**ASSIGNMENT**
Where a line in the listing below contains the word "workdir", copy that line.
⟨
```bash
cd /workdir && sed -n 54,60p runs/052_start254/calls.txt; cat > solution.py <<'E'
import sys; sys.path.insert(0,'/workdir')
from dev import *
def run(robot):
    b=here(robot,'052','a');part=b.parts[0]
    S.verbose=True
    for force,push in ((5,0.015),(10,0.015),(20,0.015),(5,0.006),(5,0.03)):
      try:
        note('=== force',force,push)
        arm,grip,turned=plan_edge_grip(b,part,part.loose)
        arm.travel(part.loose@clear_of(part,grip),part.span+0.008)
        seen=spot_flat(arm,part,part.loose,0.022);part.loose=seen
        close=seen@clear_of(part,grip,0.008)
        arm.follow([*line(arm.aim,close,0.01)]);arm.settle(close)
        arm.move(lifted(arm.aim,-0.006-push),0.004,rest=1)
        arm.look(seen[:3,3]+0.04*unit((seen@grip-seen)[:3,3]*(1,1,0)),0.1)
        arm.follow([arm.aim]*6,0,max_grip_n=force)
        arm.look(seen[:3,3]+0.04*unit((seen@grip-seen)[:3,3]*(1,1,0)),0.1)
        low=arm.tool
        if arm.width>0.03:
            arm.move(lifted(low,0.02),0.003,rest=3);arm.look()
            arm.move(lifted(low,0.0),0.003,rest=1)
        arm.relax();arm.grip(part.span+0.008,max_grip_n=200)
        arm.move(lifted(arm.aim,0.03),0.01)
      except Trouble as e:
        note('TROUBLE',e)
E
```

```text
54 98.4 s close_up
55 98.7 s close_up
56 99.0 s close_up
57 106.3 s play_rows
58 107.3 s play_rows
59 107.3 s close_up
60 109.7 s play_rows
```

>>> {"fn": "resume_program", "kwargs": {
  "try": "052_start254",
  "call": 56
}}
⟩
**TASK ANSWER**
cd /workdir && sed -n 54,60p runs/052_start254/calls.txt; cat > solution.py <<'E'
import sys; sys.path.insert(0,'/workdir')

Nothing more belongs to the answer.